Dies sollte vor dem Trugschluss bewahren, dass ein reiner Lagerwahlkampf diesen Effekt automatisch verstärken würde (vor allem, wenn man sich die Frage stellt, wo die Zugewinne der GRÜNEN herkommen). Die Umfrage zeigt erstmal seit langem, dass es nicht nur Neuverteilungen des ansonsten stabilen rot-grün-roten Kuchens gibt, sondern Zugewinne in andere Wählersegmente.
3. Ein Machtwechsel scheint möglich, wenn ihn alle wollen, aber eben nur dann, wenn die Parteien optimal ihre Wählerinnen und Wähler ausmobilisieren. Dies macht jedoch zwingend eine Unterscheidbarkeit der Protagonist*innen deutlich. Deswegen ist es vor allem notwendig, den Wahlkampf an Inhalten und an einer markanten Unterscheidbarkeit zur CDU, die einen offenen Rechtskurs fährt, aufzubauen, um dadurch bestmögliche Mobilisierungseffekte zu erzielen. Statt eines „Lagers“ braucht es einen inhaltlichen Frame der jene Wählerinnen und Wähler versammelt, die die CDU ablösen wollen – das bloße Lagerdenken müsste durch eine glaubhafte Modernisierungserzählung Sachsens in ökologischer, gesellschaftlicher und ökonomischer Hinsicht ersetzt werden, die durch die einzelnen Parteien für ihre Wählerschaft tragfähig ausbuchstabiert werden muss.

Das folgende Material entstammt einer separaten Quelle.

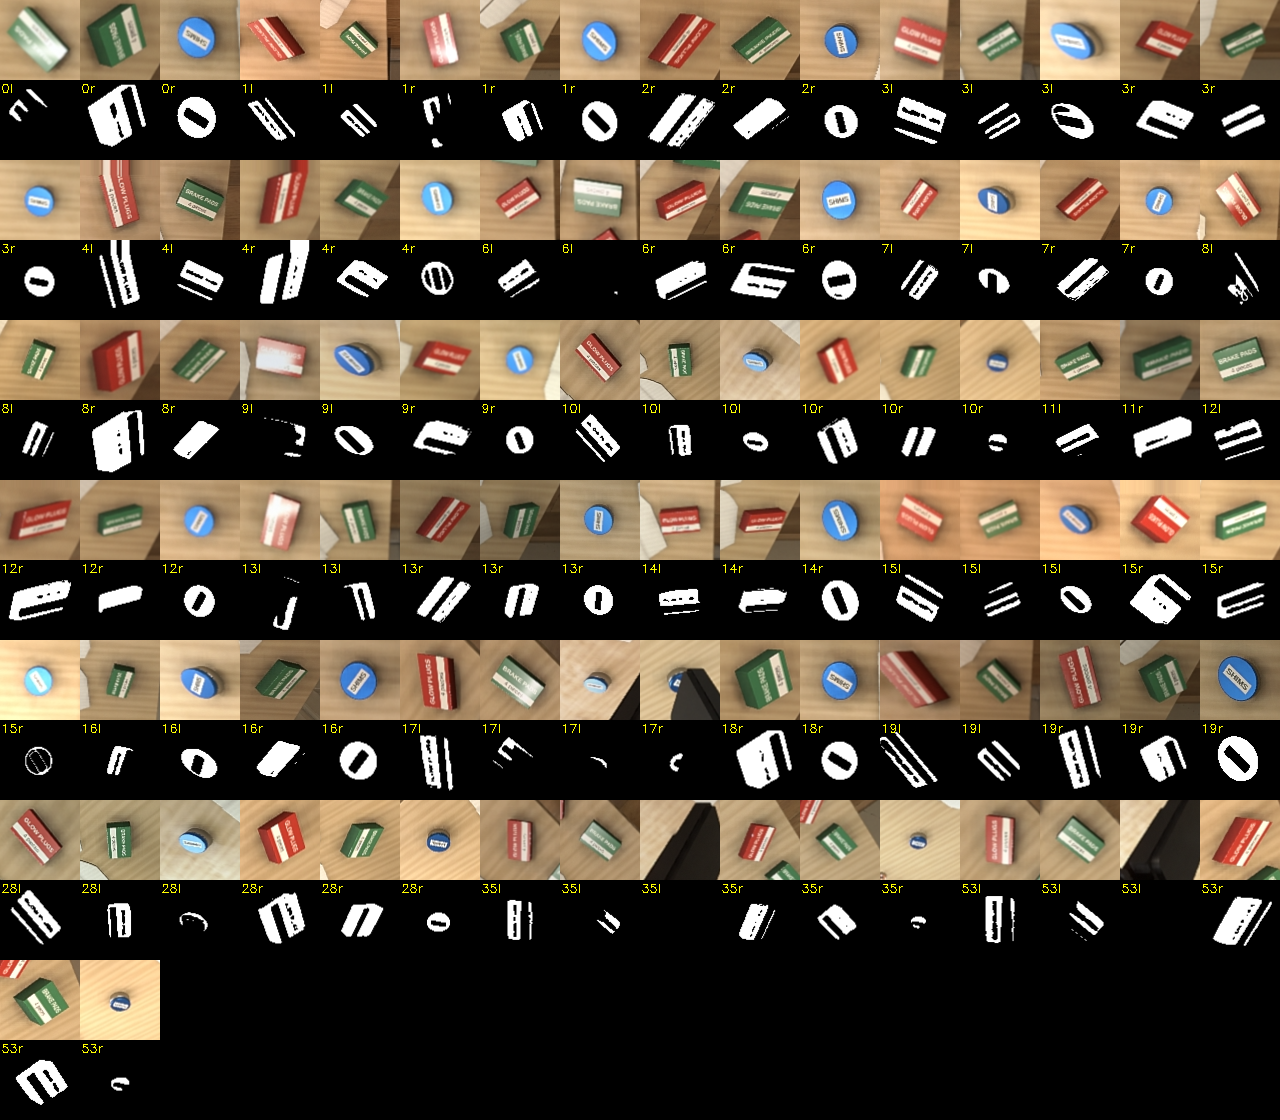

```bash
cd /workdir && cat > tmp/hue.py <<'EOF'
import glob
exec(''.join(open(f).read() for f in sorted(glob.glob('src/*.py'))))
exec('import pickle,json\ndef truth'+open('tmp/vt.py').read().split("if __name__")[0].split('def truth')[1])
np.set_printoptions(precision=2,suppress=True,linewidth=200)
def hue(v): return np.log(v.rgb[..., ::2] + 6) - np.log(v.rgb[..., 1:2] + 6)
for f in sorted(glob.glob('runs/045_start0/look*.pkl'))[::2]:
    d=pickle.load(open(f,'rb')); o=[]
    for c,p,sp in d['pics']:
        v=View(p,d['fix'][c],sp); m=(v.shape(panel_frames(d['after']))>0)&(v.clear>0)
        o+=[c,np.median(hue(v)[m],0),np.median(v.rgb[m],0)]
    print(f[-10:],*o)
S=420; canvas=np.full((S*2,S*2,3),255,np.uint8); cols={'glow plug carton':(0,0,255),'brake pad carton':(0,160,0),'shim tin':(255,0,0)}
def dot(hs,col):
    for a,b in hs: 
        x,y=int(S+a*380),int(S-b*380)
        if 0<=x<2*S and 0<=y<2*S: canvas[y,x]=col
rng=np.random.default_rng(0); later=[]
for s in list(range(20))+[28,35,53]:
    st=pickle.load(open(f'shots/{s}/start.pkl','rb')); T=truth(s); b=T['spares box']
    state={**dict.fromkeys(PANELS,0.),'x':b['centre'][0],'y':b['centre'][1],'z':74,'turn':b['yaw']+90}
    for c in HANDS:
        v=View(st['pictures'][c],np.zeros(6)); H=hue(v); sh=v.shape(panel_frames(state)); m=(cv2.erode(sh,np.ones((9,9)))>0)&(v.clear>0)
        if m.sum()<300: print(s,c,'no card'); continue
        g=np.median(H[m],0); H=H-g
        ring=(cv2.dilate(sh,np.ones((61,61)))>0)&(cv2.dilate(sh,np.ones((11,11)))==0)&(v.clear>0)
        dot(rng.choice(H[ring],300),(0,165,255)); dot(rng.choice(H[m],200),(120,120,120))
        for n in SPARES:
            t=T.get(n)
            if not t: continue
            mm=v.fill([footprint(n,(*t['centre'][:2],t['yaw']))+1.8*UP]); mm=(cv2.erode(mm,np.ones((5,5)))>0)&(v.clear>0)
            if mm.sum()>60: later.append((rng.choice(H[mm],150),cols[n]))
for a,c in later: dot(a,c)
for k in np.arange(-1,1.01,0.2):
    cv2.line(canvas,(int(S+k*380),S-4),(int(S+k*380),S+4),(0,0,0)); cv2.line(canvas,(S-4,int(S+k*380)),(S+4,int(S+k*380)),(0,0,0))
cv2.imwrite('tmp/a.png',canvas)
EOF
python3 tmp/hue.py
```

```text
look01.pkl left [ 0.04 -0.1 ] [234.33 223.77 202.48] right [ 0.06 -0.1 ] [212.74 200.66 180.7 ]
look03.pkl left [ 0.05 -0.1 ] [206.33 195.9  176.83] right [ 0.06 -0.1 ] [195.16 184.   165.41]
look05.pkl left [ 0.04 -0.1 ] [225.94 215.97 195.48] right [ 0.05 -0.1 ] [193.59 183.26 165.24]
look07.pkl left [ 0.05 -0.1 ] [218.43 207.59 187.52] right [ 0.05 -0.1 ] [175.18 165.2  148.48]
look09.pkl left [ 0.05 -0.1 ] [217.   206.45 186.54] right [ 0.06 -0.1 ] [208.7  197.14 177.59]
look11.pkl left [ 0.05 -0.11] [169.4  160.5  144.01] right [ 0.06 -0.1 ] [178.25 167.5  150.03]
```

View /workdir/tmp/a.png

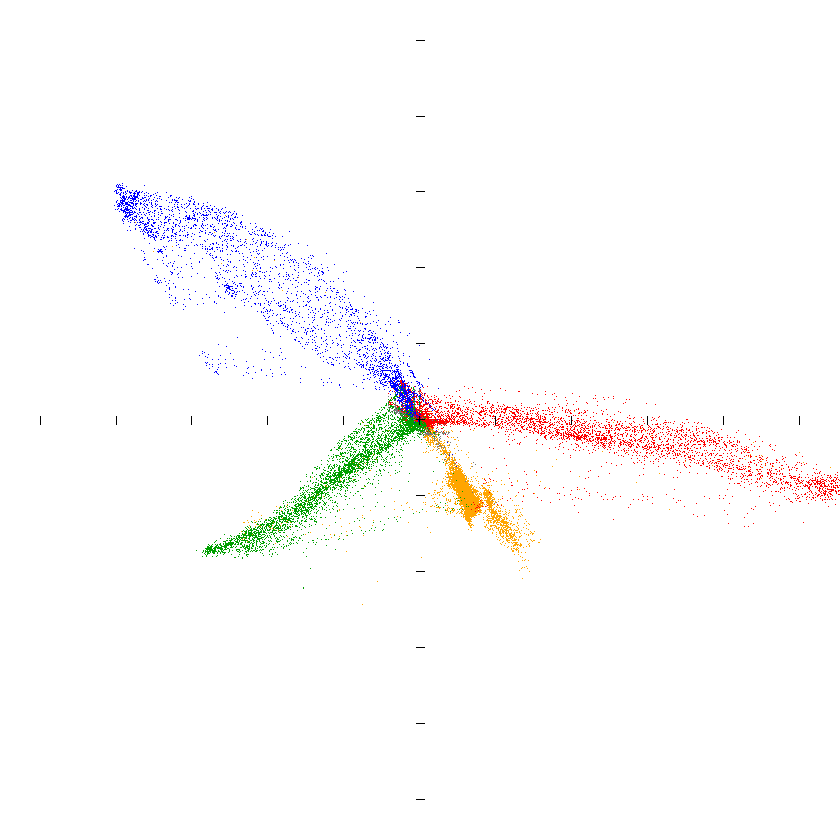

Da sowohl BÜNDNIS 90/DIE GRÜNEN als auch die LINKE sich zu einem Politikwechsel in Sachsen bekannt haben und lediglich die SPD dies, mit Verweis auf die rechnerische Unmöglichkeit, faktisch ausgeschlossen hat, sind nun letztere endgültig in einer Entscheidungssituation. Wenn die SPD weiter in Vasallentreue sich Gedanken über einen Machtwechsel durch ritualisierte Bekenntnisse zur Fortsetzung von Schwarz-Rot verschließt, könnte dies zu einer weiteren Verschlechterung der Ausgangsposition der SPD für die Landtagswahl führen.
Kurzum: Die Umfrage führt vielleicht dazu, dass klarer wird, wer neue Mehrheiten in Sachsen wirklich will, wenn man kann.